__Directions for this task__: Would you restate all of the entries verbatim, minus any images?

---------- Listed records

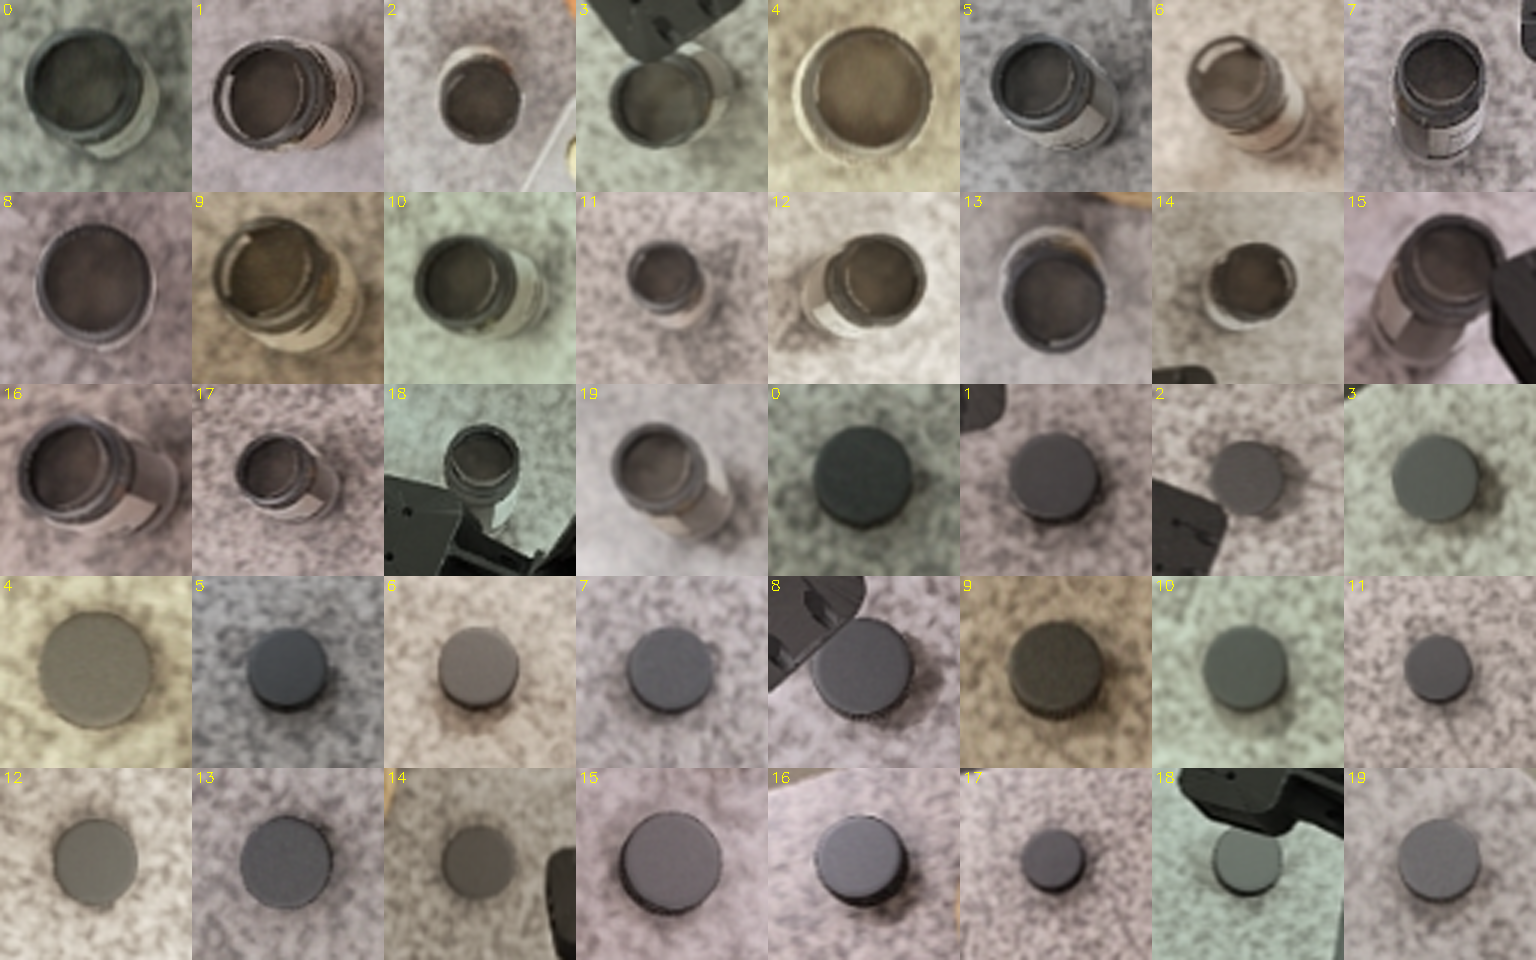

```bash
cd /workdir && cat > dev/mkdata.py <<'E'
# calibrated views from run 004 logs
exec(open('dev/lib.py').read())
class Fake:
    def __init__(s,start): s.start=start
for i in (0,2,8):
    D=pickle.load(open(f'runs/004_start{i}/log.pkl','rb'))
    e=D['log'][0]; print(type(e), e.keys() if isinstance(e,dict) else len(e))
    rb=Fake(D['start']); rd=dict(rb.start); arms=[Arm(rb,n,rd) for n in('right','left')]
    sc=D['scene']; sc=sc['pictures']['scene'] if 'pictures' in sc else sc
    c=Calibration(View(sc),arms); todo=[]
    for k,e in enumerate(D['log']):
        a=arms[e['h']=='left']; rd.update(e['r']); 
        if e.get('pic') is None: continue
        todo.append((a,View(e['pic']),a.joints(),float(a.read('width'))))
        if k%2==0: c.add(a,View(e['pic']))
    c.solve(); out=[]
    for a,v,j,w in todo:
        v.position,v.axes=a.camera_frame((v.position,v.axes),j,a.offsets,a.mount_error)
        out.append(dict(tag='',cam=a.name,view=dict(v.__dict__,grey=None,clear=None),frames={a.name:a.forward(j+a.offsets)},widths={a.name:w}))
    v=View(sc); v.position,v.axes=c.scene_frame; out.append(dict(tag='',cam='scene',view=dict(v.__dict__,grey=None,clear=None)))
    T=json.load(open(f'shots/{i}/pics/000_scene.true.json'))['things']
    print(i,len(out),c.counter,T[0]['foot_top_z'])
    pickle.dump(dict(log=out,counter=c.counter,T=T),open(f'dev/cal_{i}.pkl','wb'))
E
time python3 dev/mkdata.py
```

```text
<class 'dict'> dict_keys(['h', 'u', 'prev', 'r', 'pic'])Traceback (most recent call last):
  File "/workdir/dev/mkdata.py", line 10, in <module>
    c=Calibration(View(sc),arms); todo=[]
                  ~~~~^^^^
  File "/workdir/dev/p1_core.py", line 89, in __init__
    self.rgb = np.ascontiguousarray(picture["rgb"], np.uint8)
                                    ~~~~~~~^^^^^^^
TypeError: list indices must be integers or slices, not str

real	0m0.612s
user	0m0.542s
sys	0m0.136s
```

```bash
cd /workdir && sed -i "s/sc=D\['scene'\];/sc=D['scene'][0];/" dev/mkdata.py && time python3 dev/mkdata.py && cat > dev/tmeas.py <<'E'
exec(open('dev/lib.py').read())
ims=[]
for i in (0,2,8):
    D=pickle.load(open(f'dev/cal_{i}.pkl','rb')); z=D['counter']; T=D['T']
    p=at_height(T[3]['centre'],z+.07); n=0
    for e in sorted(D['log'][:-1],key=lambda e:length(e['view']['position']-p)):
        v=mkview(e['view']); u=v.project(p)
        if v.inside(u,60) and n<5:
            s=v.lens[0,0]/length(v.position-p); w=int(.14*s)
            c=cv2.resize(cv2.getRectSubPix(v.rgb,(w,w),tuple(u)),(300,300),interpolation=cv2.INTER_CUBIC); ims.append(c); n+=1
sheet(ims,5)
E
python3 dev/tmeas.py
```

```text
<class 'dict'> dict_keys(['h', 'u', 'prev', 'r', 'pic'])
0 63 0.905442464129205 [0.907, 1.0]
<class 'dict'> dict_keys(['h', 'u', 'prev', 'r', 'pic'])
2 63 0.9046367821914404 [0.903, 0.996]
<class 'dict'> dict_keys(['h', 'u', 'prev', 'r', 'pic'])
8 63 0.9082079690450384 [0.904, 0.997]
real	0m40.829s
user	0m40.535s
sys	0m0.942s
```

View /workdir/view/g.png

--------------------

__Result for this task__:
```bash
cd /workdir && cat > dev/mkdata.py <<'E'
# calibrated views from run 004 logs
exec(open('dev/lib.py').read())
class Fake:
    def __init__(s,start): s.start=start
for i in (0,2,8):
    D=pickle.load(open(f'runs/004_start{i}/log.pkl','rb'))
    e=D['log'][0]; print(type(e), e.keys() if isinstance(e,dict) else len(e))
    rb=Fake(D['start']); rd=dict(rb.start); arms=[Arm(rb,n,rd) for n in('right','left')]
    sc=D['scene']; sc=sc['pictures']['scene'] if 'pictures' in sc else sc
    c=Calibration(View(sc),arms); todo=[]
    for k,e in enumerate(D['log']):
        a=arms[e['h']=='left']; rd.update(e['r']); 
        if e.get('pic') is None: continue
        todo.append((a,View(e['pic']),a.joints(),float(a.read('width'))))
        if k%2==0: c.add(a,View(e['pic']))
    c.solve(); out=[]
    for a,v,j,w in todo:
        v.position,v.axes=a.camera_frame((v.position,v.axes),j,a.offsets,a.mount_error)
        out.append(dict(tag='',cam=a.name,view=dict(v.__dict__,grey=None,clear=None),frames={a.name:a.forward(j+a.offsets)},widths={a.name:w}))
    v=View(sc); v.position,v.axes=c.scene_frame; out.append(dict(tag='',cam='scene',view=dict(v.__dict__,grey=None,clear=None)))
    T=json.load(open(f'shots/{i}/pics/000_scene.true.json'))['things']
    print(i,len(out),c.counter,T[0]['foot_top_z'])
    pickle.dump(dict(log=out,counter=c.counter,T=T),open(f'dev/cal_{i}.pkl','wb'))
E
time python3 dev/mkdata.py
```

```text
<class 'dict'> dict_keys(['h', 'u', 'prev', 'r', 'pic'])Traceback (most recent call last):
  File "/workdir/dev/mkdata.py", line 10, in <module>
    c=Calibration(View(sc),arms); todo=[]
                  ~~~~^^^^
  File "/workdir/dev/p1_core.py", line 89, in __init__
    self.rgb = np.ascontiguousarray(picture["rgb"], np.uint8)
                                    ~~~~~~~^^^^^^^
TypeError: list indices must be integers or slices, not str

real	0m0.612s
user	0m0.542s
sys	0m0.136s
```

```bash
cd /workdir && sed -i "s/sc=D\['scene'\];/sc=D['scene'][0];/" dev/mkdata.py && time python3 dev/mkdata.py && cat > dev/tmeas.py <<'E'
exec(open('dev/lib.py').read())
ims=[]
for i in (0,2,8):
    D=pickle.load(open(f'dev/cal_{i}.pkl','rb')); z=D['counter']; T=D['T']
    p=at_height(T[3]['centre'],z+.07); n=0
    for e in sorted(D['log'][:-1],key=lambda e:length(e['view']['position']-p)):
        v=mkview(e['view']); u=v.project(p)
        if v.inside(u,60) and n<5:
            s=v.lens[0,0]/length(v.position-p); w=int(.14*s)
            c=cv2.resize(cv2.getRectSubPix(v.rgb,(w,w),tuple(u)),(300,300),interpolation=cv2.INTER_CUBIC); ims.append(c); n+=1
sheet(ims,5)
E
python3 dev/tmeas.py
```

```text
<class 'dict'> dict_keys(['h', 'u', 'prev', 'r', 'pic'])
0 63 0.905442464129205 [0.907, 1.0]
<class 'dict'> dict_keys(['h', 'u', 'prev', 'r', 'pic'])
2 63 0.9046367821914404 [0.903, 0.996]
<class 'dict'> dict_keys(['h', 'u', 'prev', 'r', 'pic'])
8 63 0.9082079690450384 [0.904, 0.997]
real	0m40.829s
user	0m40.535s
sys	0m0.942s
```

View /workdir/view/g.png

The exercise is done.